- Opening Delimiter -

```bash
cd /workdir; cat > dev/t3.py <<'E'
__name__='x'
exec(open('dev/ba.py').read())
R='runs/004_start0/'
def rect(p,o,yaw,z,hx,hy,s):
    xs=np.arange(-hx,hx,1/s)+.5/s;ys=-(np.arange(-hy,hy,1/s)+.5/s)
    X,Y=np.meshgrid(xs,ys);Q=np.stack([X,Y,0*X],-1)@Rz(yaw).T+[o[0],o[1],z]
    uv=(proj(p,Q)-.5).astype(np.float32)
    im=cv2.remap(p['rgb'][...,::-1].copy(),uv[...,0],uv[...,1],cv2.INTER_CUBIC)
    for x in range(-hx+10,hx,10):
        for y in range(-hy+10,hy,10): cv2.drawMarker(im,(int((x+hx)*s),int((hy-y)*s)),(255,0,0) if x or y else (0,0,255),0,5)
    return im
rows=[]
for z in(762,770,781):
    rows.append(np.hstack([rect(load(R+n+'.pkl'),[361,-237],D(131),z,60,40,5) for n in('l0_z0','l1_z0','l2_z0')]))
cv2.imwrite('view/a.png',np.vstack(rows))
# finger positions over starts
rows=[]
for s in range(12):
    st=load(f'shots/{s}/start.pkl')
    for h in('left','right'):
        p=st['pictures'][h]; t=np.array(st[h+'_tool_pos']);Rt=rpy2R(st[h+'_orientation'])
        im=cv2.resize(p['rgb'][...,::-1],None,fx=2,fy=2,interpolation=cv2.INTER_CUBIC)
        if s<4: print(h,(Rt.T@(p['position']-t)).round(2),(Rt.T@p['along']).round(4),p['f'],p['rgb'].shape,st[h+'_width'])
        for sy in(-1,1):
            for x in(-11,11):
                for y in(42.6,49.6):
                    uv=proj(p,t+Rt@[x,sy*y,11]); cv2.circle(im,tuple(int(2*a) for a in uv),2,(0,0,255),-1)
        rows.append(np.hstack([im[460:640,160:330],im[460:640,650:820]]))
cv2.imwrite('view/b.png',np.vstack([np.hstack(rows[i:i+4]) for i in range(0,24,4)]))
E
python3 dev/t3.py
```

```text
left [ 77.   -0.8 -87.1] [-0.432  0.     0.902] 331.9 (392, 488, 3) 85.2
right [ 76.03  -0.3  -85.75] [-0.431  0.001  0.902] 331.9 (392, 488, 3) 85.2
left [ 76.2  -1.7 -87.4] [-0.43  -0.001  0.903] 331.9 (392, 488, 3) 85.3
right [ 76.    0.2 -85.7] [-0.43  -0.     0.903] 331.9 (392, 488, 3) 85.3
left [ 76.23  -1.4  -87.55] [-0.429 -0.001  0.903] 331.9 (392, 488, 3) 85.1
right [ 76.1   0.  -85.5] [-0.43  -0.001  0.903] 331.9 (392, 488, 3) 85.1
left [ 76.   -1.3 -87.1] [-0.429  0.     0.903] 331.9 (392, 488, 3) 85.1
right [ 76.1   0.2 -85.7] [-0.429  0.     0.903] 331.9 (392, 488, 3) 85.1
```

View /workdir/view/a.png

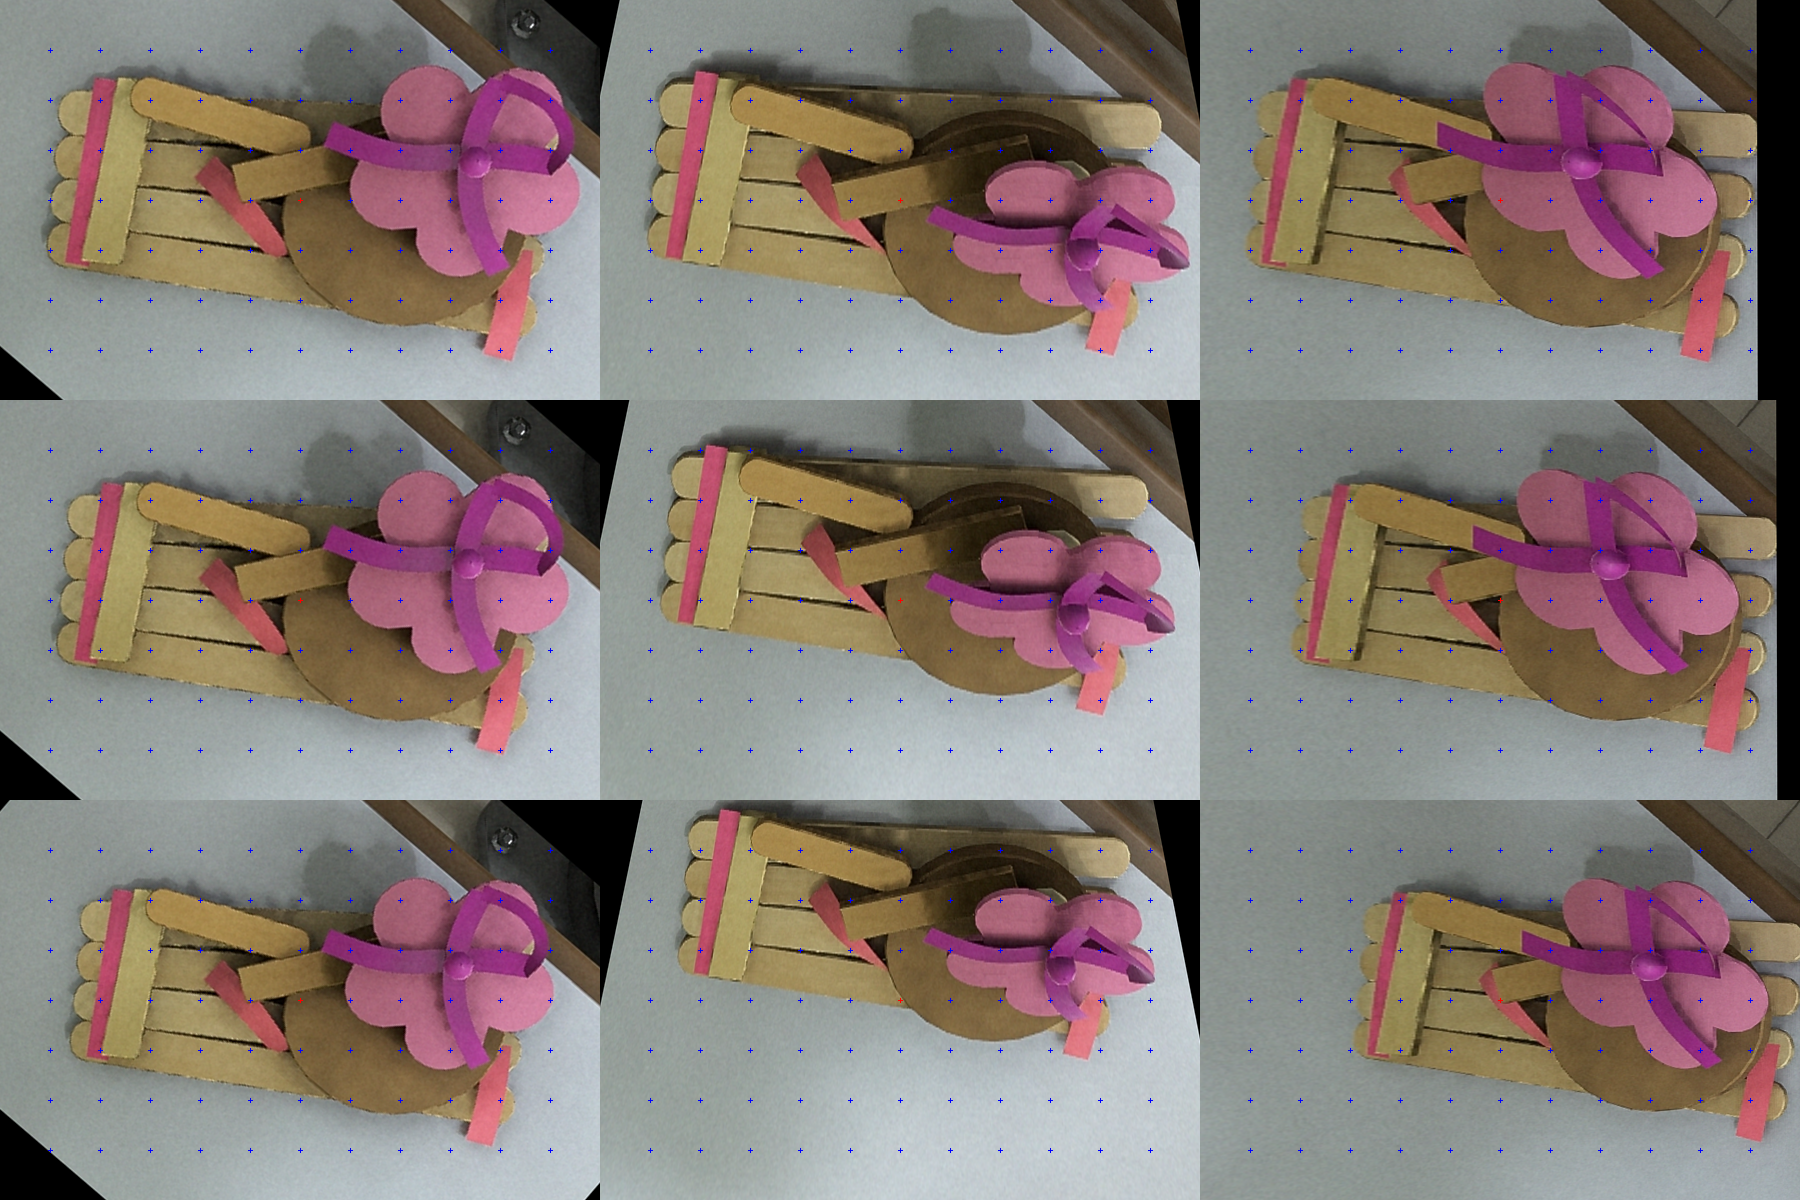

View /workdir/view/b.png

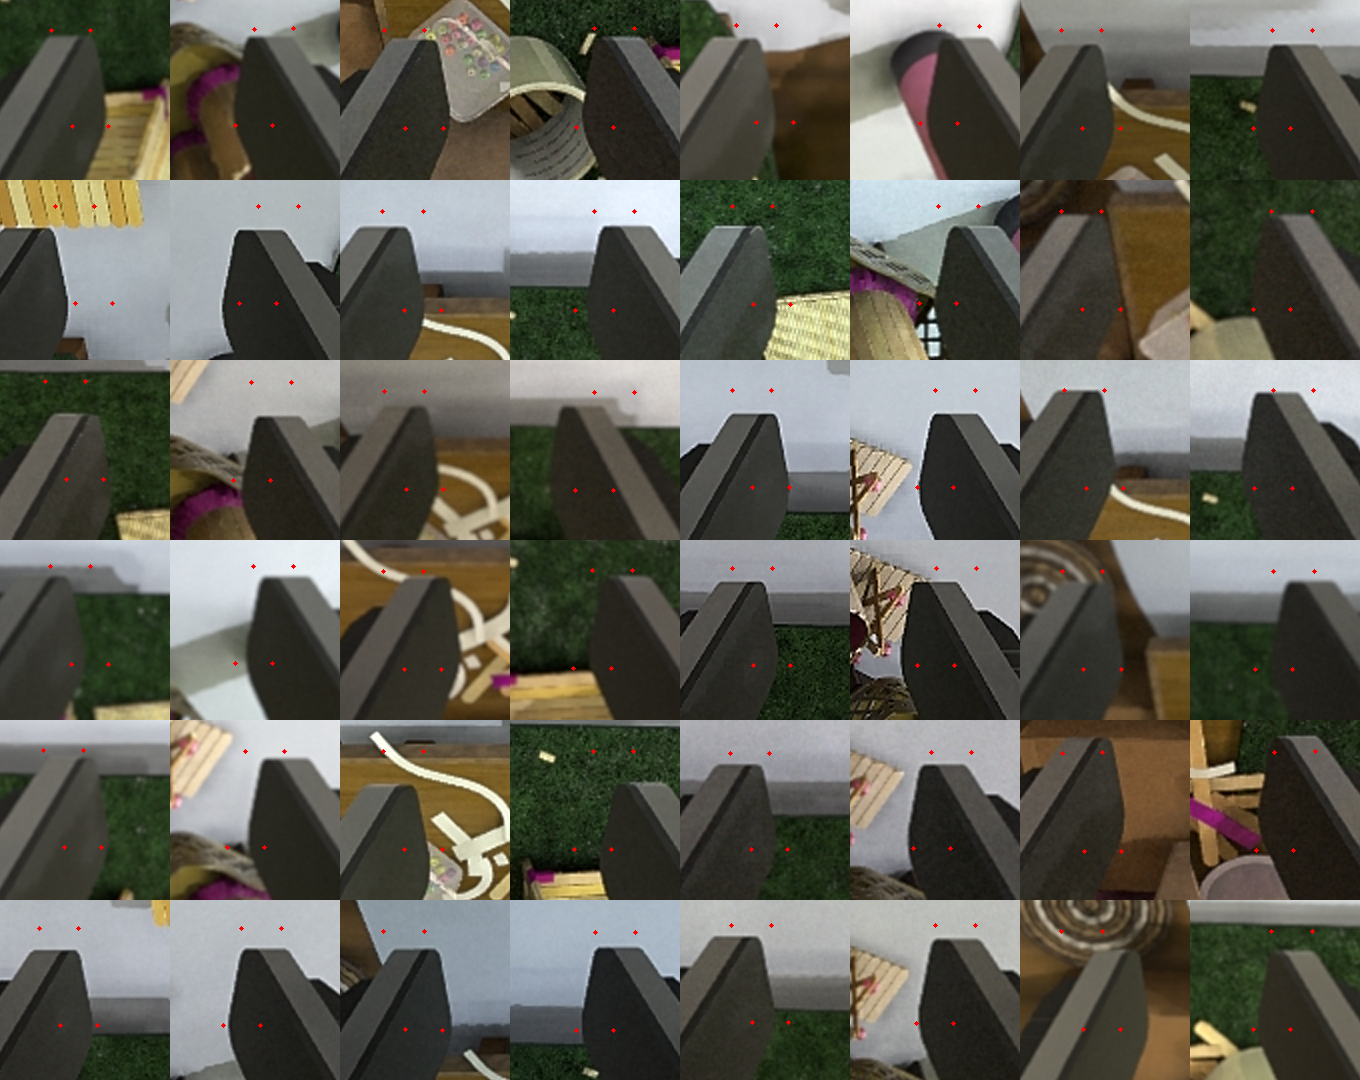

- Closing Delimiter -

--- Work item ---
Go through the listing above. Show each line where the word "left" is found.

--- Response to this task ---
    for h in('left','right'):
left [ 77.   -0.8 -87.1] [-0.432  0.     0.902] 331.9 (392, 488, 3) 85.2
left [ 76.2  -1.7 -87.4] [-0.43  -0.001  0.903] 331.9 (392, 488, 3) 85.3
left [ 76.23  -1.4  -87.55] [-0.429 -0.001  0.903] 331.9 (392, 488, 3) 85.1
left [ 76.   -1.3 -87.1] [-0.429  0.     0.903] 331.9 (392, 488, 3) 85.1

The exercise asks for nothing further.